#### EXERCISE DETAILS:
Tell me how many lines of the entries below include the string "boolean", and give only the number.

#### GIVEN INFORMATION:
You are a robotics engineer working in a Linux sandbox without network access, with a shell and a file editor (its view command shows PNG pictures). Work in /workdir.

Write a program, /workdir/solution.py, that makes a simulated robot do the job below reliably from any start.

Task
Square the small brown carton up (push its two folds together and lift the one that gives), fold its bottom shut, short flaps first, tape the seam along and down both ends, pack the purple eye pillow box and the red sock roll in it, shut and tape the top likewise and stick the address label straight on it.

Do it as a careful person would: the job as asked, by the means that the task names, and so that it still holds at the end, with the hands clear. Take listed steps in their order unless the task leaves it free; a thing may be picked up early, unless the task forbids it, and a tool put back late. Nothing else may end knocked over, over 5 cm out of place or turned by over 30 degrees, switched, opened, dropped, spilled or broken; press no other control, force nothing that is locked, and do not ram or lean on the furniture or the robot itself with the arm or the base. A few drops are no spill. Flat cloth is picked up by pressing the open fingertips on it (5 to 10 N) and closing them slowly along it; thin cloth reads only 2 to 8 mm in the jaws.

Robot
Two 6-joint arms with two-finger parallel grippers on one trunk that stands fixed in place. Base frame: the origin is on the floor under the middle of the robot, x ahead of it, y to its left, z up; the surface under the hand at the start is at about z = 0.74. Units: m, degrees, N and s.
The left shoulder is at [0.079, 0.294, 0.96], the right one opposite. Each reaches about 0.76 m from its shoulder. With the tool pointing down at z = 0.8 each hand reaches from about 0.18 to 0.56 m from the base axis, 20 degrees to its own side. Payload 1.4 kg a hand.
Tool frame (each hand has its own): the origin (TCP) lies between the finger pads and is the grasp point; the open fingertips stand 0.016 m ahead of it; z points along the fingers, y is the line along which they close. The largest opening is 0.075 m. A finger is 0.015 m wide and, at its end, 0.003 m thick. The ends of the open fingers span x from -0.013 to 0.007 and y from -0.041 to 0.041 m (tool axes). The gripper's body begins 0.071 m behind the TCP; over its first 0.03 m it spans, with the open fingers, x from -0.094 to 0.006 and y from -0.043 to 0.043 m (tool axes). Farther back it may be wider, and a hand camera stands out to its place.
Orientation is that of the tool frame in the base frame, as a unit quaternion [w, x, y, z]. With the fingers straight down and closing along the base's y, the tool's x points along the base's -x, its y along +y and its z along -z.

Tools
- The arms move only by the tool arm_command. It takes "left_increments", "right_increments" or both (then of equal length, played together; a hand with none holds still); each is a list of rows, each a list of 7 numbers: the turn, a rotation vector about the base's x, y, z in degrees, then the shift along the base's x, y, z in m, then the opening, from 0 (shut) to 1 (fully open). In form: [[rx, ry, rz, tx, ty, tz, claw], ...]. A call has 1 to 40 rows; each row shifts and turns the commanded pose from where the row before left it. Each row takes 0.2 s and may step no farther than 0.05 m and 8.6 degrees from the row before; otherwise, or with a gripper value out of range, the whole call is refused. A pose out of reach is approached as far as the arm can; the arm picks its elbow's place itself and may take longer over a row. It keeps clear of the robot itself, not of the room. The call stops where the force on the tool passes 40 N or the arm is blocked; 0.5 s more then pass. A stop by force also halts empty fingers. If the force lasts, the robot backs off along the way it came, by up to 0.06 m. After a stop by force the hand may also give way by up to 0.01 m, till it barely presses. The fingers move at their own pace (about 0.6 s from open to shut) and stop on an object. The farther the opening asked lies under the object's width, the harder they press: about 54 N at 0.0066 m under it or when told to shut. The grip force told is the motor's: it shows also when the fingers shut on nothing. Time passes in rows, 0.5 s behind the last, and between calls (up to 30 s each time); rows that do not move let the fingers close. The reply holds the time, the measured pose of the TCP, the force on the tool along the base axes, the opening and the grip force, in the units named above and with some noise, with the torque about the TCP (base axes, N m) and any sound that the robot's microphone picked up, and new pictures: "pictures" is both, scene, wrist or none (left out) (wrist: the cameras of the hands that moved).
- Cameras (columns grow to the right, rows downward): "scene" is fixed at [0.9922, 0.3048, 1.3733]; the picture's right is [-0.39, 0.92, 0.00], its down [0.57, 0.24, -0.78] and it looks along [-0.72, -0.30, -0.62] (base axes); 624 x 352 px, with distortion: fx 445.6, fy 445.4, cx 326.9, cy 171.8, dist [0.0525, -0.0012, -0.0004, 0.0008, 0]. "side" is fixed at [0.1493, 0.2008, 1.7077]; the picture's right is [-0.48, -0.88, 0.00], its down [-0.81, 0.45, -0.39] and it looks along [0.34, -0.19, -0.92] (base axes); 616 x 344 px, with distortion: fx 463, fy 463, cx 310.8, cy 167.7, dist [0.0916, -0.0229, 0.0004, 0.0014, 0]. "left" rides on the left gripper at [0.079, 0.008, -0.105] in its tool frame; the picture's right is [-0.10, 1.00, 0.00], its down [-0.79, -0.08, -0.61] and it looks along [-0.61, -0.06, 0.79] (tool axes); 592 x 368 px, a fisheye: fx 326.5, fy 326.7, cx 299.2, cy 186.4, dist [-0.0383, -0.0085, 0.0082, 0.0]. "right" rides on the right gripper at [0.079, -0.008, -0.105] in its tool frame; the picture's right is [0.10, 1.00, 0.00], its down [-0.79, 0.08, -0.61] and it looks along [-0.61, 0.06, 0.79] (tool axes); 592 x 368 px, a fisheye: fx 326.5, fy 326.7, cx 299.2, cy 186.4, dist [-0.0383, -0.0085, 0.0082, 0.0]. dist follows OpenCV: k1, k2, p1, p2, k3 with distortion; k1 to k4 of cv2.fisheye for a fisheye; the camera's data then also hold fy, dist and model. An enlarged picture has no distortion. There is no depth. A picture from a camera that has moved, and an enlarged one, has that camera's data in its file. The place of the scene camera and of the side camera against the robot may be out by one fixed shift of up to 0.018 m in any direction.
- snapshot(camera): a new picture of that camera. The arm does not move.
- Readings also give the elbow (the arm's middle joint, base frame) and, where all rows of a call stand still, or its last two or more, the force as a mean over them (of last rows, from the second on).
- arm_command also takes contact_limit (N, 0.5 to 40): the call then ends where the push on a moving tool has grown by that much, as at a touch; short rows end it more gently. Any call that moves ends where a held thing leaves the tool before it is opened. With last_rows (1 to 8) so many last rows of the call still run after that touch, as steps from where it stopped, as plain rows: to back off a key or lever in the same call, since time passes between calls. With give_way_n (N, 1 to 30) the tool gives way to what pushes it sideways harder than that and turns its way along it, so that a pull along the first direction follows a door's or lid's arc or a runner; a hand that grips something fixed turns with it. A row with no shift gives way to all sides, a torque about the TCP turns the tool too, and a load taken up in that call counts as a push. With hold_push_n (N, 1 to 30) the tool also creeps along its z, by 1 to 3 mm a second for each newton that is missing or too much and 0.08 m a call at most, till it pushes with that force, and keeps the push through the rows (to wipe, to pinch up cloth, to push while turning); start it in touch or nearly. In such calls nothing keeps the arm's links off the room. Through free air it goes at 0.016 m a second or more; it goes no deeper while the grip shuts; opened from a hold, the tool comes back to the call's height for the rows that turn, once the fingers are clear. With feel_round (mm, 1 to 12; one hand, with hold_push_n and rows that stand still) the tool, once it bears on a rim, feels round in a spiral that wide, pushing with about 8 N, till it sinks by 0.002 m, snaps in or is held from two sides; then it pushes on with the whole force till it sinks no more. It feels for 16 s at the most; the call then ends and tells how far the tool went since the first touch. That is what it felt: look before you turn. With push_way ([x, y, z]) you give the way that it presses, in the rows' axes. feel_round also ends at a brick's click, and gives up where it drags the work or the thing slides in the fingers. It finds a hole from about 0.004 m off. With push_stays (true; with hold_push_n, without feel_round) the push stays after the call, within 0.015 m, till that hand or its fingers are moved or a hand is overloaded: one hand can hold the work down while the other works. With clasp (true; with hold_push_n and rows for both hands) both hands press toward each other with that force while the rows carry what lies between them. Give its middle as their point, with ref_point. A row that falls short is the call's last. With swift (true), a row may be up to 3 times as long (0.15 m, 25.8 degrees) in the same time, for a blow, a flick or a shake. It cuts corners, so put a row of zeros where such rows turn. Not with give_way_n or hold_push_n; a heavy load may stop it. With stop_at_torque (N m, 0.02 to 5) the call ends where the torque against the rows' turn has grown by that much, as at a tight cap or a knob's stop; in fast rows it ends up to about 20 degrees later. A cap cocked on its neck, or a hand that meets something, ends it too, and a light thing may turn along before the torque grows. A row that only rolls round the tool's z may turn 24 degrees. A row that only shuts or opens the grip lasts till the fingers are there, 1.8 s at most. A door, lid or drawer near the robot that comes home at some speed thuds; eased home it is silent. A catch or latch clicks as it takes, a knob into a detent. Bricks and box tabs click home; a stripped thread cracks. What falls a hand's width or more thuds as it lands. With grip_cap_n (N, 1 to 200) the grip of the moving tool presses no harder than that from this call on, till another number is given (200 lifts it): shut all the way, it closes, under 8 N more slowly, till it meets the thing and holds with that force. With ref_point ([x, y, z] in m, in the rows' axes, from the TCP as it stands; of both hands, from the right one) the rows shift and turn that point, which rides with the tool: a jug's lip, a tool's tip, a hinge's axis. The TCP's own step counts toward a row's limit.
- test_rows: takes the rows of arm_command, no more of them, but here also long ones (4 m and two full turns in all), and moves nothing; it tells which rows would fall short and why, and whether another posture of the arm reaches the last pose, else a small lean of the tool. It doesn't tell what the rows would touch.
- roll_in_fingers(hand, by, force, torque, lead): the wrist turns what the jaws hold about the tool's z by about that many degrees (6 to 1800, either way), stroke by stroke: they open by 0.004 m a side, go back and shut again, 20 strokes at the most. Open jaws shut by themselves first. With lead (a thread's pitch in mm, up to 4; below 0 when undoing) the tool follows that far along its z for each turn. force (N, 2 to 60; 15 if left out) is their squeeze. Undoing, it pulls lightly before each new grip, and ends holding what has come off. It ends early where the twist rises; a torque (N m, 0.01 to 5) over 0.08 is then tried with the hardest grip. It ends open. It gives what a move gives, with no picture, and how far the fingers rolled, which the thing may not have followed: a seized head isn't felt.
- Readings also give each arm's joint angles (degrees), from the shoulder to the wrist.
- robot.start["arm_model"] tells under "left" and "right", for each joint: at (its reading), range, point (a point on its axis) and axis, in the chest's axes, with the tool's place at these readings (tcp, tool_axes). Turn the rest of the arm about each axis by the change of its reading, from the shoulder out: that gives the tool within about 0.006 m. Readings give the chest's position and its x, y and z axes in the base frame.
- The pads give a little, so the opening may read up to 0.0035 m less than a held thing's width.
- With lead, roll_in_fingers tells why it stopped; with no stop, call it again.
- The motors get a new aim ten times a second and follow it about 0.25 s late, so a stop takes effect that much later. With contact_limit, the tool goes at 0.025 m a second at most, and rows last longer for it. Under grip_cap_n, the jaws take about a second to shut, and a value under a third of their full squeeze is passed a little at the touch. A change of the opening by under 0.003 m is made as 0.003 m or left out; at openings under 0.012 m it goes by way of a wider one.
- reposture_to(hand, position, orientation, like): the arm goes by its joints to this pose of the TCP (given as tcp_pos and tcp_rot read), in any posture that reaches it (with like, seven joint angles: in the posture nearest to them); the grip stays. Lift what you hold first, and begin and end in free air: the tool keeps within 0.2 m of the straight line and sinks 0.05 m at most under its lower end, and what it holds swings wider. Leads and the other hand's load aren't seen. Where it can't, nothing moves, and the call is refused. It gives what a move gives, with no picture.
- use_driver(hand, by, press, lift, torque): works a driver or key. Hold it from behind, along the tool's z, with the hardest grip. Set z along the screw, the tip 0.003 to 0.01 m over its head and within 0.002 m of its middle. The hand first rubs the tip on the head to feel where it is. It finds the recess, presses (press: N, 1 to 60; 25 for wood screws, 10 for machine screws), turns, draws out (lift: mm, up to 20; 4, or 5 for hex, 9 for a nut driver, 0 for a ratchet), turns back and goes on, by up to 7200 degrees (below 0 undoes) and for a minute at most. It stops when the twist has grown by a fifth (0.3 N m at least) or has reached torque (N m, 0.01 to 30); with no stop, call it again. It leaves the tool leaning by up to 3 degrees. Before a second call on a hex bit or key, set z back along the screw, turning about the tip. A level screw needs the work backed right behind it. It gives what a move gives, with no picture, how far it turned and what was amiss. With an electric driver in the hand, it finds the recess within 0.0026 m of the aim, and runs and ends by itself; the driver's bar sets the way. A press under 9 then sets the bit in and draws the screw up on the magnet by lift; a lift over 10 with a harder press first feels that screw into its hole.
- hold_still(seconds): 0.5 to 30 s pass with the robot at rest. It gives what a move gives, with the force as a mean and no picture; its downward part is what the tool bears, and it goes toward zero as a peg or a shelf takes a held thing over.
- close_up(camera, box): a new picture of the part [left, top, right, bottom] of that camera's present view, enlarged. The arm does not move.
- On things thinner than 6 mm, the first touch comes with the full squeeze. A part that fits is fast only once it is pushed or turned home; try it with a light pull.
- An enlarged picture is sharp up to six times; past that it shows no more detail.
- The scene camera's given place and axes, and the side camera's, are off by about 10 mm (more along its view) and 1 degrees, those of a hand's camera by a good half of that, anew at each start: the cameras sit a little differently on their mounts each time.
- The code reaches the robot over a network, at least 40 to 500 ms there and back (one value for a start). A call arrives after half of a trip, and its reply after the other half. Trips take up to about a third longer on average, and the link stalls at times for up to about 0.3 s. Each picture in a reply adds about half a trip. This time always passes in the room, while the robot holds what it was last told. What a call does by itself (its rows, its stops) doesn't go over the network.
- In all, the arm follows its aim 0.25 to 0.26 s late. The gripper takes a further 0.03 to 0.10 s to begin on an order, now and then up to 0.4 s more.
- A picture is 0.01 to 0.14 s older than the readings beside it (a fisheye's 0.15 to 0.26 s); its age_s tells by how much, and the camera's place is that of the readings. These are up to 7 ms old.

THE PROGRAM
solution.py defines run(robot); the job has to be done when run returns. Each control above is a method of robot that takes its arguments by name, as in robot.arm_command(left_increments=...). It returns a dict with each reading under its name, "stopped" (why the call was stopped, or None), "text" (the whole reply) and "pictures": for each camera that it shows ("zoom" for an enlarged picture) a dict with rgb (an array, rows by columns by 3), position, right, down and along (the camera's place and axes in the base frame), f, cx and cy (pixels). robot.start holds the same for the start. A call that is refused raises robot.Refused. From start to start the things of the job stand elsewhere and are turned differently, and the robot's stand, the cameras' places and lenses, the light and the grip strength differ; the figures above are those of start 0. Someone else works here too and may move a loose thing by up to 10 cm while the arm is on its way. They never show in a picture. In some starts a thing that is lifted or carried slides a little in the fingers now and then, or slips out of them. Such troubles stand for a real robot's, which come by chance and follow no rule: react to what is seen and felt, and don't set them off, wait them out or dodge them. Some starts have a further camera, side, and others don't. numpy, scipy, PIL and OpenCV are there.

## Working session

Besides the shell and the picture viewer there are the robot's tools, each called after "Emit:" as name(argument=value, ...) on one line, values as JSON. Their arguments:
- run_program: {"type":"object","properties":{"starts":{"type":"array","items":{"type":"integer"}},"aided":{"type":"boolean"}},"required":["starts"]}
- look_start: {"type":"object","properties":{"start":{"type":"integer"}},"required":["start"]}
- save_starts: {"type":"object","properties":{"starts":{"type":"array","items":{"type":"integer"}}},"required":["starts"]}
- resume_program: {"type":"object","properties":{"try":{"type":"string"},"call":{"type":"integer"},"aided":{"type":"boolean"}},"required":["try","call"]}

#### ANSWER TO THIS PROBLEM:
2